No final do evento, muita gente pediu para eu publicar algumas daquelas ideias e exemplos. É isso que estou fazendo agora, neste espaço, ampliando algumas colocações e acrescentando outras, sempre dentro das minhas áreas de atuação que são o Teatro e a Literatura. 

É importante que se olhe para o passado porque, muitas vezes, olhamos ao nosso redor, no presente, e tomamos essa realidade como dada, como natural, pensando que “sempre foi assim”. As pessoas mais jovens, de menos de 40 anos de idade, não viveram o que viveu a minha geração, 30 anos mais velha. E se a gente recuar bem mais no tempo vamos ver que a mulher era pouco mais do que um objeto doméstico, e que ultrapassou os séculos sendo considerada desta forma. 

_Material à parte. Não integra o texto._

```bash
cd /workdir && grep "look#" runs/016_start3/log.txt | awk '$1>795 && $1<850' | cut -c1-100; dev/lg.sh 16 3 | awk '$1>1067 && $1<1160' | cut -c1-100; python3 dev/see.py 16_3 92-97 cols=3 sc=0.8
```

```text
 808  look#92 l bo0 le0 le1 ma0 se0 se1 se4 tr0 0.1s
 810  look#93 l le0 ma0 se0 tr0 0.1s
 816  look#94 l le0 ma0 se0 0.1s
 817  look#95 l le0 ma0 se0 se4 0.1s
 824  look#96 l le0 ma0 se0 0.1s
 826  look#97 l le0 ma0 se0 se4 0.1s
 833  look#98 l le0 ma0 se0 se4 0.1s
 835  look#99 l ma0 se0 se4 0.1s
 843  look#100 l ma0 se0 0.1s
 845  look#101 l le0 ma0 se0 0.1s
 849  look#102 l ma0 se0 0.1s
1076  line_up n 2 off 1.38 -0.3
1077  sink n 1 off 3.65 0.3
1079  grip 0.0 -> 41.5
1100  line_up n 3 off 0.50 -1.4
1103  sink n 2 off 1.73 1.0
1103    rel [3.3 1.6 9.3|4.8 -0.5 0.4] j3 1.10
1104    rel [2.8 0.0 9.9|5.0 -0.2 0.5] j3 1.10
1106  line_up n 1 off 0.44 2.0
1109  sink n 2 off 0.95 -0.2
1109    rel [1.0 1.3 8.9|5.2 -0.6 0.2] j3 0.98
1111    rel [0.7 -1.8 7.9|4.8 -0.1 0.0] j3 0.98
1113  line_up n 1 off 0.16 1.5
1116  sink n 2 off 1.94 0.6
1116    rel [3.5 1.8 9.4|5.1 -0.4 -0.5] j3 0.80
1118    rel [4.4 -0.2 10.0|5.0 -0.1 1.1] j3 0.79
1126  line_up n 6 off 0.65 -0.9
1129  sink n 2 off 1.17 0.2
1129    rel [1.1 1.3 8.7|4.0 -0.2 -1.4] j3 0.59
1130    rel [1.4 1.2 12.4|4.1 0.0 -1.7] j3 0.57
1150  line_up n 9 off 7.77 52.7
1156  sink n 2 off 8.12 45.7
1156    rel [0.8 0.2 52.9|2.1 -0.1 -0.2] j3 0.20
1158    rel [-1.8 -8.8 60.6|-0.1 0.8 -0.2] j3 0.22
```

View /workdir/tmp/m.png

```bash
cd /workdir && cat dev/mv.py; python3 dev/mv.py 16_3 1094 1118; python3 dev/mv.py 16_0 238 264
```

Por exemplo: não é curioso que no teatro ocidental, que começou na Grécia, no século VI antes de Cristo e completa neste século XXI cerca de 2.600 anos de atividade, repito, não é curioso que tenha sido permitido à mulher subir ao palco como atriz somente a partir do século XVII? Numa história de 26 séculos estamos no palco há apenas 3 séculos e meio!

Muita gente não sabe, mas o palco não era lugar para mulheres, e as que se atreviam eram consideradas imorais e chamadas de prostitutas. Os papéis femininos eram representados por rapazes jovens e ainda sem barba. Todo o teatro elisabetano, da época de Shakespeare, era representado totalmente por homens. Julieta? Era um rapaz! Ofélia? Também era um rapaz! Lady Macbeth? Outro rapaz! A ama de Julieta? Não era um rapaz, mas continuava sendo um homem, embora mais velho. As mulheres começaram a subir ao palco para representarem papeis femininos inicialmente na França, na primeira metade do século XVII e depois o costume espalhou-se pela Europa.

Atualmente, com o culto das celebridades e também sob a influência primeiro do cinema e depois da televisão, o palco passou a ser um lugar desejado, onde as mulheres podem pisar sem serem condenadas por isso. As famílias se orgulham quando uma de suas meninas faz sucesso na novela ou quando atua em peça, filme ou série de TV. Mas ainda há sociedades, ou setores dela, que proíbem ou condenam essa atividade pelos mesmos motivos alegados na Antiguidade.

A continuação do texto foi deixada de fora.